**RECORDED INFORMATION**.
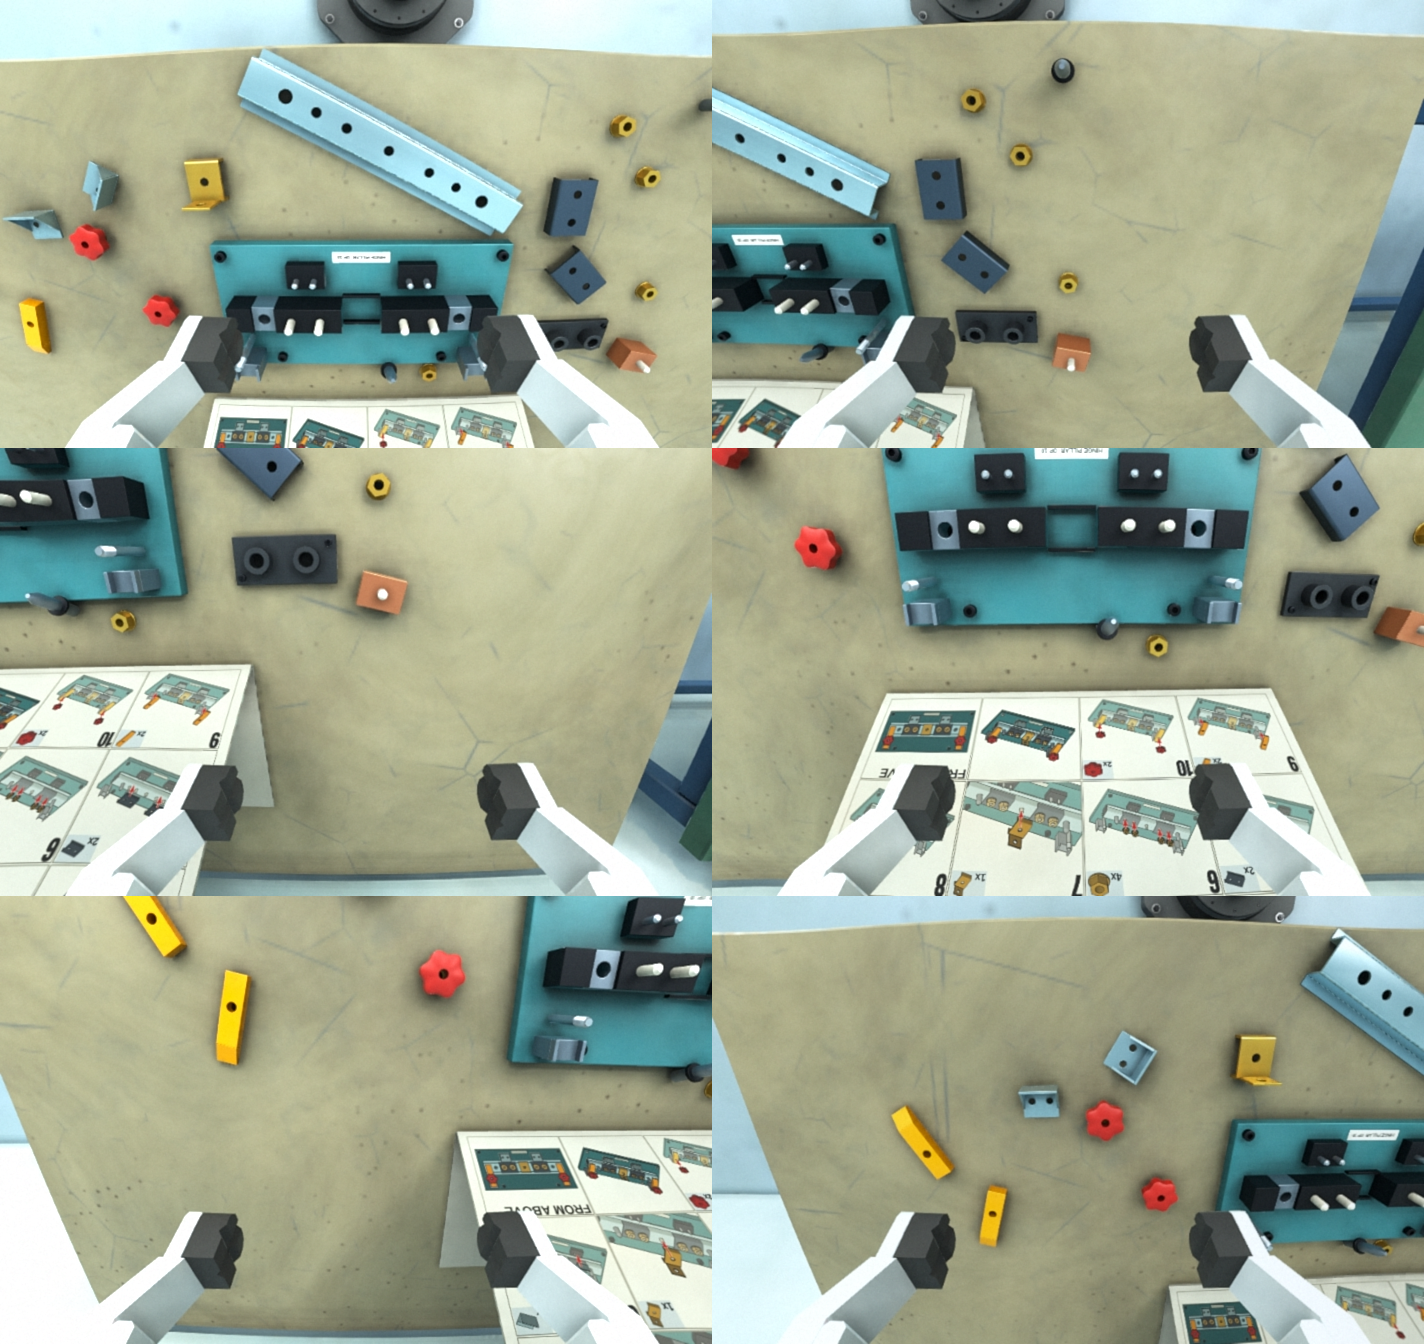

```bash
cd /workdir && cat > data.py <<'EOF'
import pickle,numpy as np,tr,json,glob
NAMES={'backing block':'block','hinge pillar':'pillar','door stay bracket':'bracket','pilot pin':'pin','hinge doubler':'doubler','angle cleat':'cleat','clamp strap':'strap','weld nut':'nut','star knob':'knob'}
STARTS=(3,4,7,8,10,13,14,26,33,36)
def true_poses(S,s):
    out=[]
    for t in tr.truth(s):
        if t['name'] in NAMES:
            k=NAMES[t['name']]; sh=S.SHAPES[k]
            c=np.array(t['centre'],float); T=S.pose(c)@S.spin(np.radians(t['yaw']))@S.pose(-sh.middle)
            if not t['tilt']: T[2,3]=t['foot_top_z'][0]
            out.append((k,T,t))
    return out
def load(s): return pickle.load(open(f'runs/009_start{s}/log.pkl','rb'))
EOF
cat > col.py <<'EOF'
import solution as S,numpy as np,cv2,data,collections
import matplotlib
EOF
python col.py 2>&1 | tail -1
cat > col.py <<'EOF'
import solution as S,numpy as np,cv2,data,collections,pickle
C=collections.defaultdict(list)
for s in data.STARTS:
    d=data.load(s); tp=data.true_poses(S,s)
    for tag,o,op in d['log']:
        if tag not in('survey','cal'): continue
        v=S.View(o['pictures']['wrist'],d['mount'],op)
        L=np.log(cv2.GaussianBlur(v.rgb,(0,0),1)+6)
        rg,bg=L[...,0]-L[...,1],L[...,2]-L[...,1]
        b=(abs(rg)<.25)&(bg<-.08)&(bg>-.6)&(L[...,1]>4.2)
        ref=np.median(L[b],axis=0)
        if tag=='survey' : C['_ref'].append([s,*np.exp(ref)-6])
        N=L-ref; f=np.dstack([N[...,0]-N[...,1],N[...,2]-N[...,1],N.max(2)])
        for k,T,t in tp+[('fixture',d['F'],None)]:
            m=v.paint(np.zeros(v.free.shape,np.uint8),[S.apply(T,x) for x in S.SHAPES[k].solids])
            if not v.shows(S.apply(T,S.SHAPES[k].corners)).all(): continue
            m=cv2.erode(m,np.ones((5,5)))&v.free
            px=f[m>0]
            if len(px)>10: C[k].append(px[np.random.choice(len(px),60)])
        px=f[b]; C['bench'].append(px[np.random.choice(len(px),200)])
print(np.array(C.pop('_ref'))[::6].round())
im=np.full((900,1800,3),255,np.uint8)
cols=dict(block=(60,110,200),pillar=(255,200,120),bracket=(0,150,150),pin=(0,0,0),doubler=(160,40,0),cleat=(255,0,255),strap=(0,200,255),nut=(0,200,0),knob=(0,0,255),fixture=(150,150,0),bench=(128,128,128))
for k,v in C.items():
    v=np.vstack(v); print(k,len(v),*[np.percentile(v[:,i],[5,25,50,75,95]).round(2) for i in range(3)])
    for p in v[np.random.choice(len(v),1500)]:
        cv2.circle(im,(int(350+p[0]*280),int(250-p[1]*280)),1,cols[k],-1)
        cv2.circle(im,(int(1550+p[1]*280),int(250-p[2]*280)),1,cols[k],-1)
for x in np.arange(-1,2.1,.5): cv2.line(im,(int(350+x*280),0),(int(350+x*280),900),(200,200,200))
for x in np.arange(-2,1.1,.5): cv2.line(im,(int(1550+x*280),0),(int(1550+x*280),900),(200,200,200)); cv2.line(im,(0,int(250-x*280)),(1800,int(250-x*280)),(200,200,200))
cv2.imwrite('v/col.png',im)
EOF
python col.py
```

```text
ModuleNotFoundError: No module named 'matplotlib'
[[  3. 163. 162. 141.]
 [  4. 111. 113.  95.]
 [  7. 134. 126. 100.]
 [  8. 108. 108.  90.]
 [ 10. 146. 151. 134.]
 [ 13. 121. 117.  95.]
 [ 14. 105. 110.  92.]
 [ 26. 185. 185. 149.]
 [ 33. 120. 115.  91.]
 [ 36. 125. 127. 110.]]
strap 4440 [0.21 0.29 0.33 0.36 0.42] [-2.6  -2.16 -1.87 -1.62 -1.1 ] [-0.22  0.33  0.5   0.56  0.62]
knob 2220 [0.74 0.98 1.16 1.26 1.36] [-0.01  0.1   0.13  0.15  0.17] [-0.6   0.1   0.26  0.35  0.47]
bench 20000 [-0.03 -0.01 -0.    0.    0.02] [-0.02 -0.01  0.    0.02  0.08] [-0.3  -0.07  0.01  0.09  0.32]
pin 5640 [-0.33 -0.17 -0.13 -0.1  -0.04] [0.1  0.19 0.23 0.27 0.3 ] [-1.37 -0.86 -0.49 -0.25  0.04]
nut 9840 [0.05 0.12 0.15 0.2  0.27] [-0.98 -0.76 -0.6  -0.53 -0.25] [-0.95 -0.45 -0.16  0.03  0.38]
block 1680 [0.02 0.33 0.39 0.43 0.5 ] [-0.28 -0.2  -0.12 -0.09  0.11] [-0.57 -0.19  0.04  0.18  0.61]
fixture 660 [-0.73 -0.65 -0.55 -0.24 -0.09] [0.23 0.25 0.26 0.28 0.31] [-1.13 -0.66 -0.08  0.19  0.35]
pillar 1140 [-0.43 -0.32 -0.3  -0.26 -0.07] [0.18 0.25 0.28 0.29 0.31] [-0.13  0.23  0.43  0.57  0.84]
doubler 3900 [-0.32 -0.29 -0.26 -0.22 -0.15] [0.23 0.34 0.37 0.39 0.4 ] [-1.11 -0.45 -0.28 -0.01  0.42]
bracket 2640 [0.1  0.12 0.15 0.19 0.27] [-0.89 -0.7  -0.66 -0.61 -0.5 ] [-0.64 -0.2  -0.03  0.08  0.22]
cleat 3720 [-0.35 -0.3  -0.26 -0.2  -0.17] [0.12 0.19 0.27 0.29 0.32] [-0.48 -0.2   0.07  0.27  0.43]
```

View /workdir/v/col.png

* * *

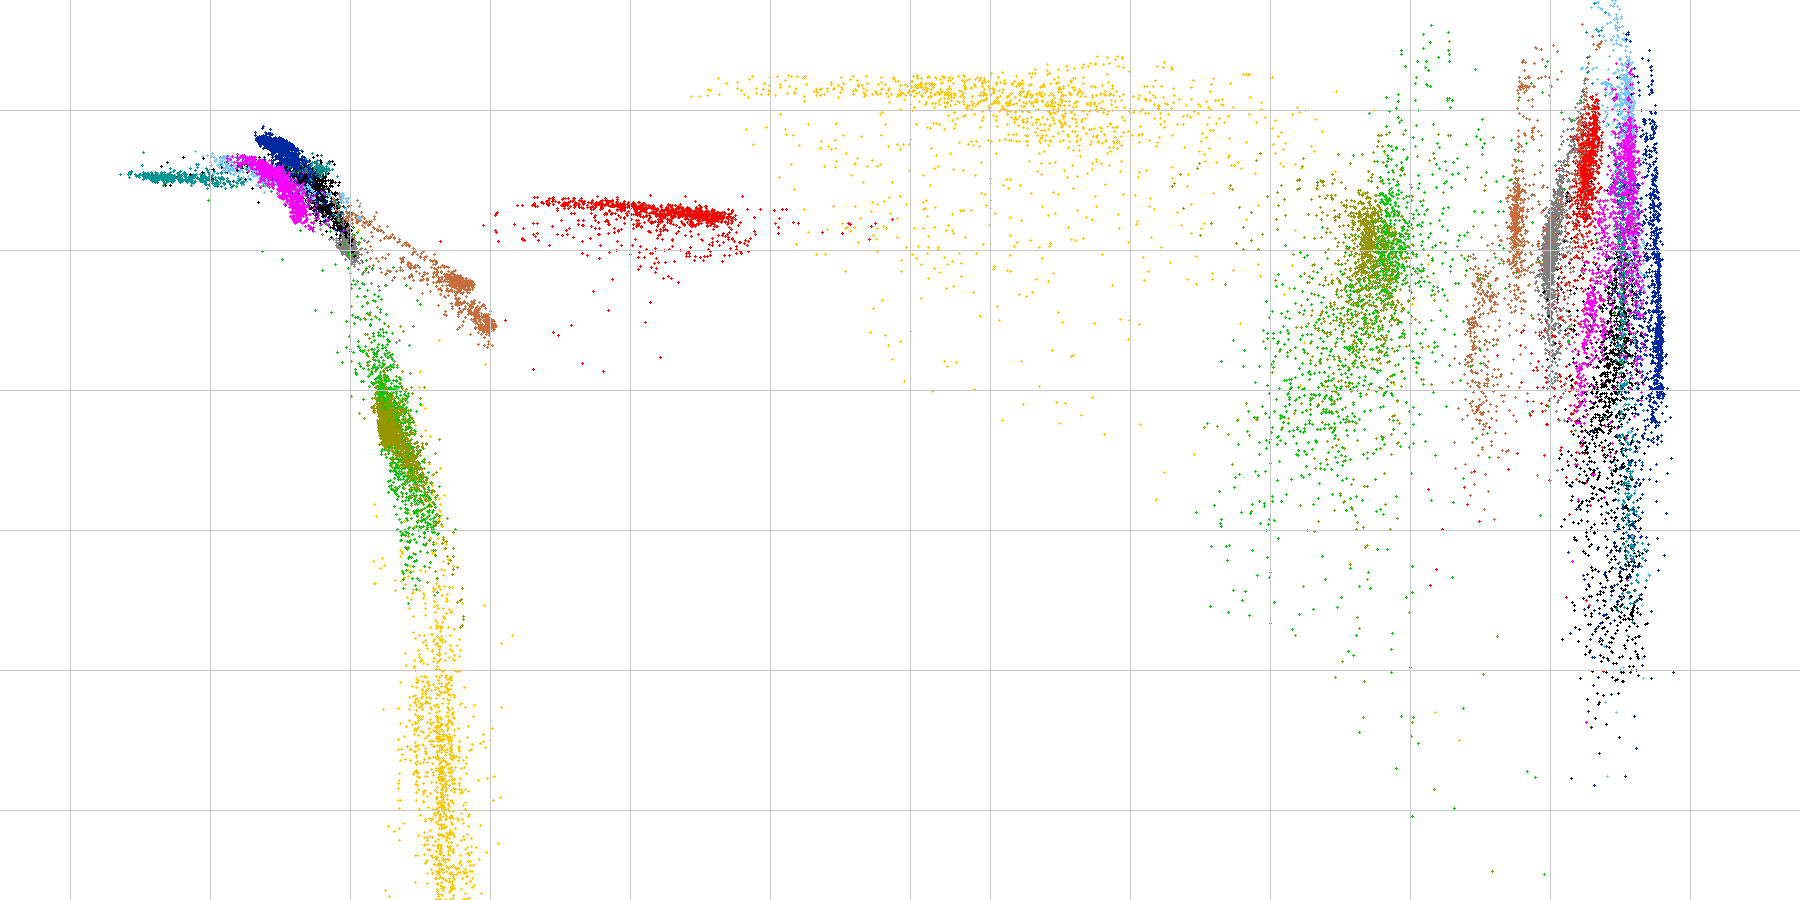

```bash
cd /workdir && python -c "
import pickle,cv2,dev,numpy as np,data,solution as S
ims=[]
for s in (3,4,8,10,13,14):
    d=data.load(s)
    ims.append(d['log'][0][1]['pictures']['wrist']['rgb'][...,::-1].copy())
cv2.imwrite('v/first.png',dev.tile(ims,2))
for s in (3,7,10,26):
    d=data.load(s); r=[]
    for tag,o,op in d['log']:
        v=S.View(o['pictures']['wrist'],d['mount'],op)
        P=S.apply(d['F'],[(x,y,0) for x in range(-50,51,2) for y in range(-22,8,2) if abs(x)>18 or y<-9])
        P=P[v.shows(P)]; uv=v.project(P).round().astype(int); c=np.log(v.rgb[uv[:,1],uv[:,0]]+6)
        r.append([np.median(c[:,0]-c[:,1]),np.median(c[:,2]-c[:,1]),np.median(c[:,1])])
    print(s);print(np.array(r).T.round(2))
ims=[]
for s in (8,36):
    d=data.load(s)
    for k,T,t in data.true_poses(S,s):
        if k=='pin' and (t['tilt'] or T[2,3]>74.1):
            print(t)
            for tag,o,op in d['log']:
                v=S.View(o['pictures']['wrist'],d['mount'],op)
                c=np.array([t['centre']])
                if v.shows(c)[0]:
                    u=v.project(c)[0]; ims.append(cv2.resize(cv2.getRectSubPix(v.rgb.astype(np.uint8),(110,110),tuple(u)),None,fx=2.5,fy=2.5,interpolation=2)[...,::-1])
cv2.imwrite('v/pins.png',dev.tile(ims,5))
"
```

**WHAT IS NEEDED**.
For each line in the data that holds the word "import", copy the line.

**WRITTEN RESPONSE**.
import pickle,numpy as np,tr,json,glob
import solution as S,numpy as np,cv2,data,collections
import matplotlib
import solution as S,numpy as np,cv2,data,collections,pickle
import pickle,cv2,dev,numpy as np,data,solution as S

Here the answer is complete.